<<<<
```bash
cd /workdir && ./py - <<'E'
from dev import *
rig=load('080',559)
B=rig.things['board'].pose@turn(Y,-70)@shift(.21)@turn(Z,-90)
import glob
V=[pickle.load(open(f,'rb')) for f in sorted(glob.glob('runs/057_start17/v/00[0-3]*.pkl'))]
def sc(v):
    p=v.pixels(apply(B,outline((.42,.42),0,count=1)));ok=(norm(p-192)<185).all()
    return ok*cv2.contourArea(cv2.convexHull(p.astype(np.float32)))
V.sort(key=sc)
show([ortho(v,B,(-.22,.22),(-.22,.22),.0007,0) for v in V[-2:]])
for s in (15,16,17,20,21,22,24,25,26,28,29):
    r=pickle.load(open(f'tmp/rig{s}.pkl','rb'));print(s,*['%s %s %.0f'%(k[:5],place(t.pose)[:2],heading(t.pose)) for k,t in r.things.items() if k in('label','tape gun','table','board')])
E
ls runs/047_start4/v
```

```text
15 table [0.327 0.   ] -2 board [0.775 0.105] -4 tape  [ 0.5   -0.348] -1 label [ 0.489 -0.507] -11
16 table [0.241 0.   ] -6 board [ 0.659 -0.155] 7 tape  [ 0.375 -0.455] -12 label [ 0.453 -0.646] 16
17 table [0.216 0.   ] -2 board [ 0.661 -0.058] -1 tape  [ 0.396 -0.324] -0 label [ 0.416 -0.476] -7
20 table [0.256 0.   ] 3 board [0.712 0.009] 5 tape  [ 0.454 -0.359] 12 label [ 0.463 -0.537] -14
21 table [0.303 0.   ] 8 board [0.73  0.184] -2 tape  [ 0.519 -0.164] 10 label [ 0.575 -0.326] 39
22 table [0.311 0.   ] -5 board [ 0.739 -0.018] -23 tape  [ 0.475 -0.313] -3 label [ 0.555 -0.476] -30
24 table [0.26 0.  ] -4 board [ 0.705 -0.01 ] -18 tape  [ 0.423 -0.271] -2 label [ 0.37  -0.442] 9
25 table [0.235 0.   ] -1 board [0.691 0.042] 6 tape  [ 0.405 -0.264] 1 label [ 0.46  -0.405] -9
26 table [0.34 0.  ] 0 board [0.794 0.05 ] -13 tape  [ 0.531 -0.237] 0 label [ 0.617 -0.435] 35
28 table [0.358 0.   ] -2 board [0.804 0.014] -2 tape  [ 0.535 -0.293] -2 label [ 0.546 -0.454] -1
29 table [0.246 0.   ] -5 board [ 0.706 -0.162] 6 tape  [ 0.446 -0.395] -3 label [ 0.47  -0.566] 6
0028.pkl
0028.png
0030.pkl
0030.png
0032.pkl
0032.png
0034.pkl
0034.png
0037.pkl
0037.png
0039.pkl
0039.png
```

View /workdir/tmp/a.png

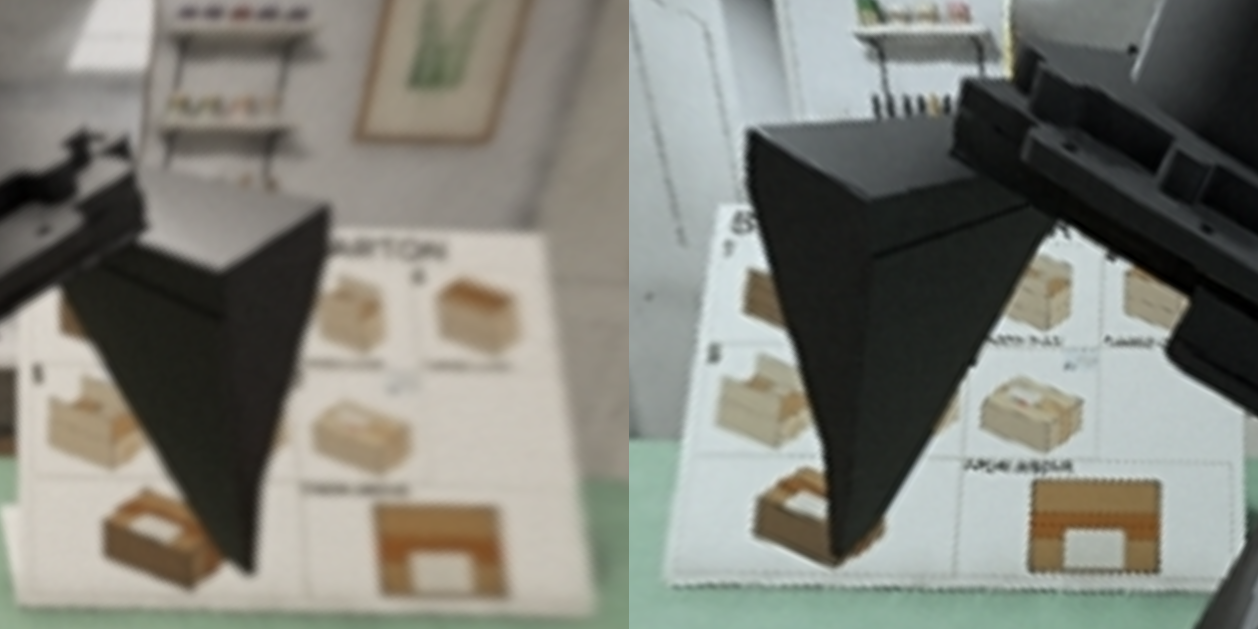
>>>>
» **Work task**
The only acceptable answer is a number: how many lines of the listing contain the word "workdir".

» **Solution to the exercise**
2